If you are like me, to learn of the gods you must
beg, borrow, or steal. Eavesdrop, as gossip
is sagacity, a word I learned from Emily
Dickinson. Don’t underestimate direct
experience. Ants know earth. Dragonflies
know air. A cobbled mind is not fatal.
You have to be willing to self-educate
at a moment’s notice, and to be caught
in your ignorance by people who will
use it against you. You will mispronounce
words in front of a crowd. It cannot be
avoided. But your poems, with all of their
deficiencies, products of lifelong observation
and asymmetric knowledge, will be your own.
 
—from “My Education”

Body
Diane Seuss’s signature voice—audacious in its honesty, virtuosic in its artistry, outsider in its attitude—has become one of the most original in contemporary poetry. Her latest collection takes its title, Modern Poetry, from the first textbook Seuss encountered as a child and the first poetry course she took in college, as an enrapt but ill-equipped student, one who felt poetry was beyond her reach. Many of the poems make use of the forms and terms of musical and poetic craft—ballad, fugue, aria, refrain, coda—and contend with the works of writers overrepresented in textbooks and anthologies and those too often underrepresented. Seuss provides a moving account of her picaresque years and their uncertainties, and in the process, she enters the realm between Modernism and Romanticism, between romance and objectivity, with Keats as ghost, lover, and interlocutor.
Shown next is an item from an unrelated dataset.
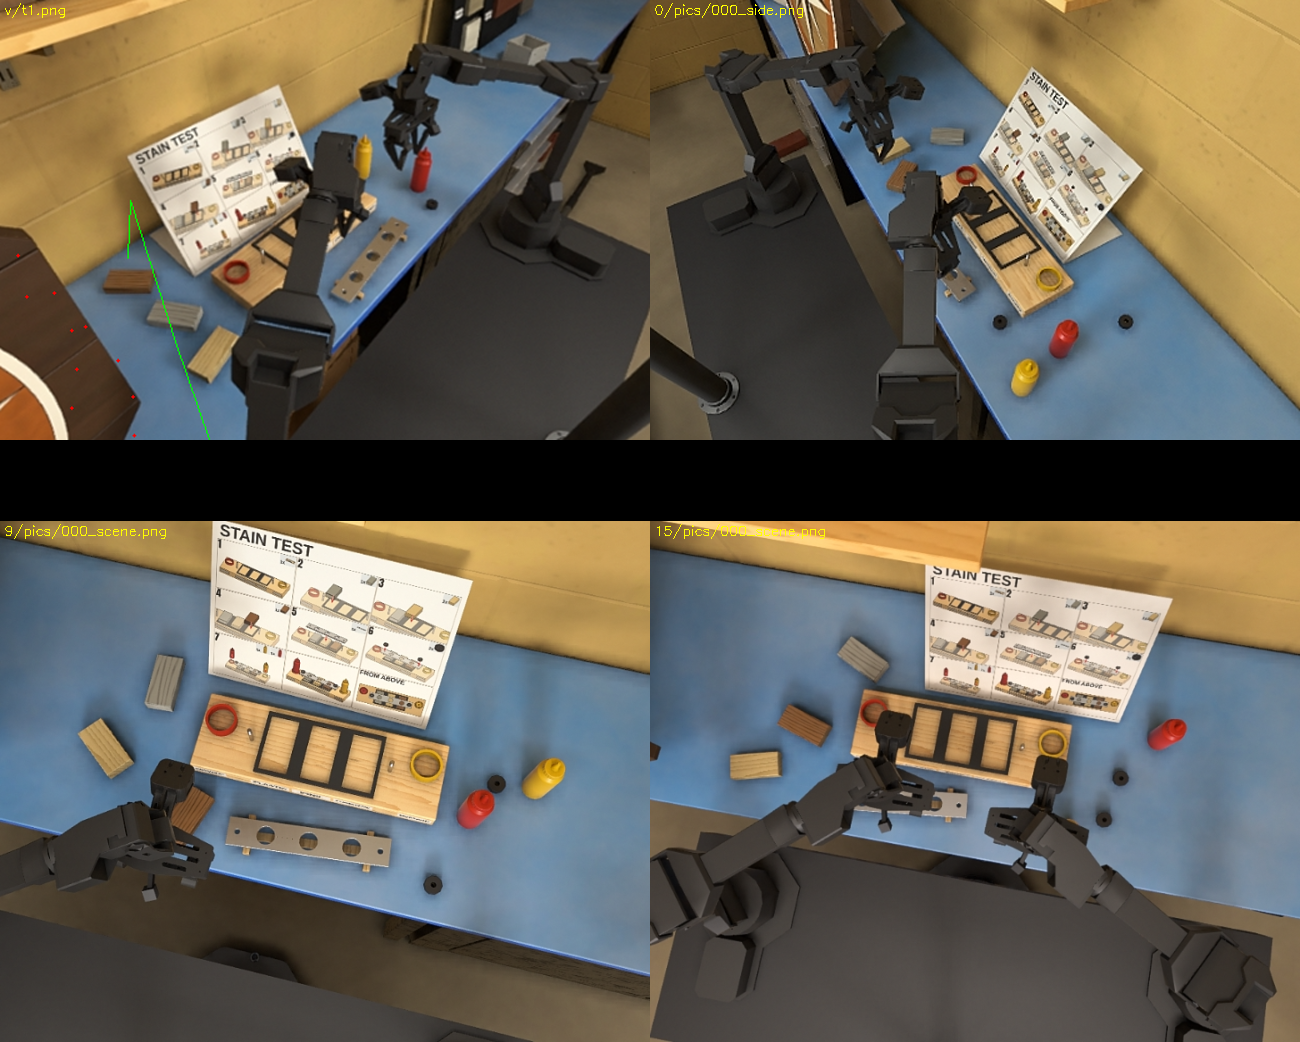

In poems of rangy curiosity, sharp humor, and illuminating self-scrutiny, Modern Poetry investigates our time’s deep isolation and divisiveness and asks: What can poetry be now? Do poems still have the capacity to mean? “It seems wrong / to curl now within the confines / of a poem,” Seuss writes. “You can’t hide / from what you made / inside what you made.” What she finds there, finally, is a surprising but unmistakable love.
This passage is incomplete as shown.